Il rimpallo di responsabilità è evidente, ma chi ha ragione? Il bando di Arcuri pubblicato a dicembre 2020 per trovare 3 mila medici e 12 mila infermieri vaccinatori si rivolgeva a liberi professionisti e personale in pensione. Era richiesta la laurea e l’iscrizione all’Albo professionale. Ad assumere, però, non sono direttamente le aziende sanitarie, bensì le cinque agenzie interinali che si sono aggiudicate l’appalto:
- Manpower per Lombardia, Emilia Romagna, Sardegna, Umbria e Valle d’Aosta
- Randstad per Lazio, Piemonte, Liguria e provincia di Trento
- Gi Group per Campania, Puglia, Marche e Basilicata
- Umana-Synergie per Sicilia, Toscana, Abruzzo e provincia di Bolzano
- Etjca-Orienta per Veneto, Calabria, Friuli Venezia Giulia e Molise
Una procedura che, secondo Danilo Mazzacane, segretario generale della Cisl Medici Lombardia, è a dir poco macchinosa: «Forse sarebbe stato meglio far fare il reclutamento direttamente alle Ats anziché passare dalle agenzie interinali. Secondo me è stato un errore. Sono tutte agenzie di spessore e bravissime per altri tipi di lavori, ma non conoscono bene il quadro della sanità. Se le Ats avessero fatto direttamente le assunzioni, si sarebbero accorciati i tempi e i passaggi burocratici, senza nulla togliere alle agenzie interinali».
Per Mazzacane, inoltre, la scelta più logica avrebbe dovuto indirizzarsi sul reclutamento di medici in pensione, che possono lavorare come liberi professionisti: «Poi se qualcuno è disponibile a farlo gratis, ben venga». Adesso «mi sembra difficile dare la colpa alle Ats, che sono “affamate” di personale, parlando di attesa per le visite mediche».
Gli operatori reclutati da ManPower per l’Ats metropolitana di Milano
Open può infine fare chiarezza sul numero di operatori individuati da ManPower per quanto riguarda l’Ats della Città Metropolitana di Milano, la più grande delle otto lombarde. Dai numeri emerge chiaramente la discrepanza tra la quota di medici, infermieri e assistenti sanitari assegnati a ciascuna Azienda socio sanitaria territoriale (Asst) – quota già di per sé inferiore al fabbisogno, secondo la Regione – e quelli effettivamente reperiti tramite il bando della struttura commissariale guidata da Arcuri. Su un totale di 180 persone assegnate all’Ats di Milano, ManPower finora ne ha trovate infatti solo 78. E di queste 78, soltanto 67 hanno accettato la destinazione proposta e il trattamento economico offerto. Uno scarto di 113 unità.

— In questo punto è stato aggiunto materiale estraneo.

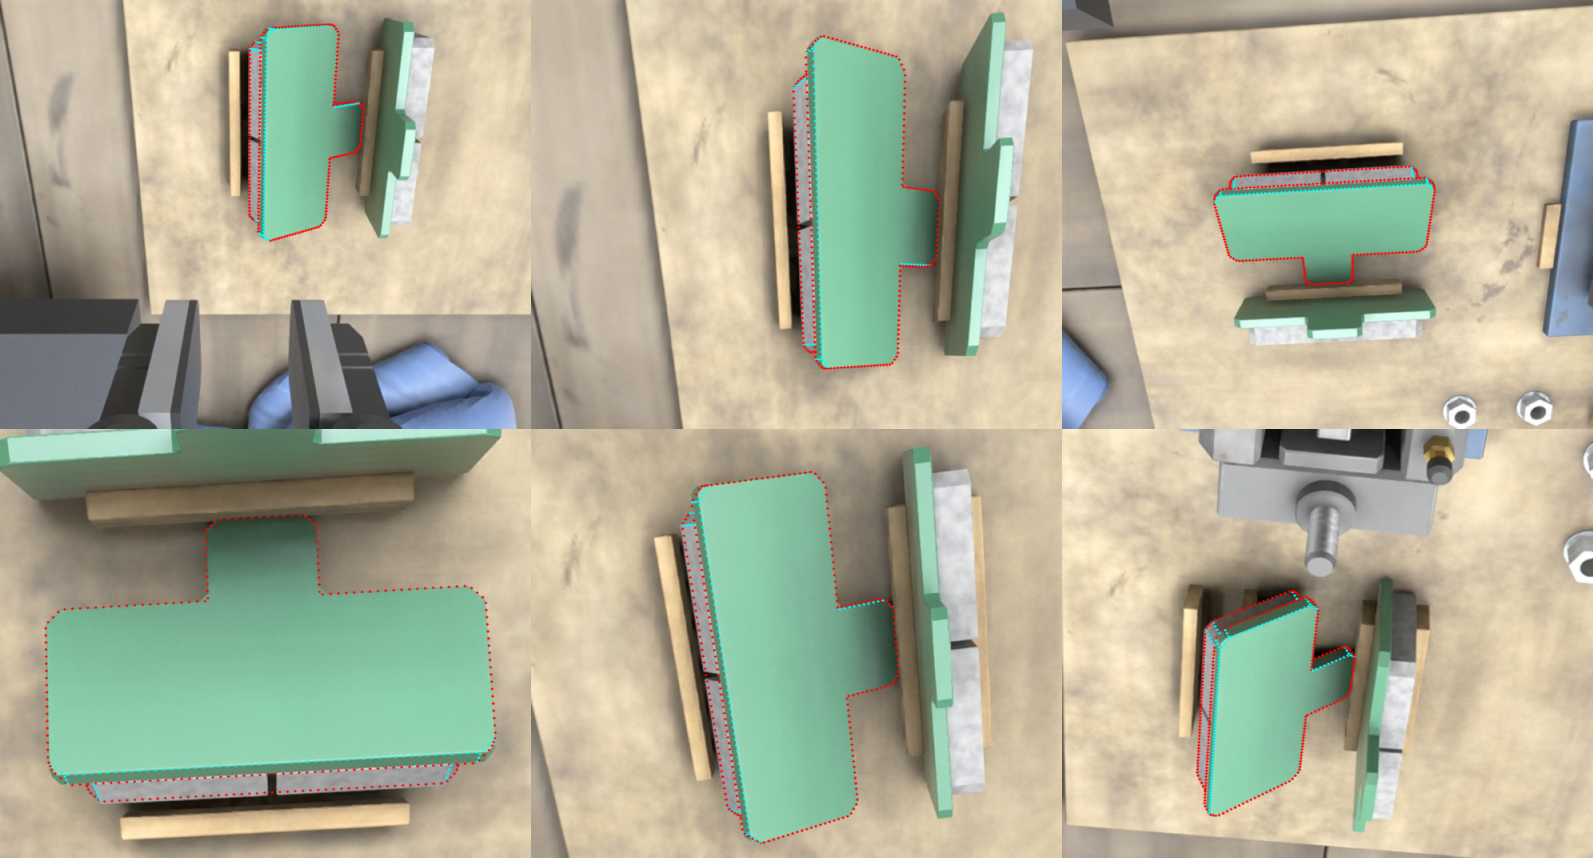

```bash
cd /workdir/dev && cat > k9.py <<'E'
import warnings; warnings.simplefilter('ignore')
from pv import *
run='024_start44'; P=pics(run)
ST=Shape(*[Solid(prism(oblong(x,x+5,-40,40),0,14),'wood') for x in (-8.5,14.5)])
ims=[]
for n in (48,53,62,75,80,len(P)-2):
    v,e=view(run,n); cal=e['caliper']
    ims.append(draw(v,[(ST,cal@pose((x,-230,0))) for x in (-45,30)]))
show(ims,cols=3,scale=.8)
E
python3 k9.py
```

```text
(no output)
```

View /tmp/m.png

Da notare anche le date: le varie Asst hanno mandato i loro riparti a ManPower il 25 gennaio. Il 30 gennaio è arrivata la risposta da parte dell’agenzia e al 9 di febbraio risultano avere la visita medica programmata 48 medici, 11 infermieri e due assistenti sanitari. Ovvero 61 persone sulle 67 che hanno accettato l’incarico, mentre le altre sei l’hanno già fatta. Ma non è finita qui. Perché una volta superata la visita medica, il personale è tenuto a compiere un ulteriore passaggio prima di poter prendere effettivamente servizio. Deve infatti tornare in ManPower e firmare il contratto. Un percorso che appare poco lineare e che avrebbe invece bisogno di essere snellito e velocizzato.
La struttura del commissario Arcuri ha replicato così: «Stiamo procedendo come da programma, non ci risultano ritardi nell’invio del personale selezionato dalle agenzie interinali, ma solo personale in attesa di effettuare le visite mediche».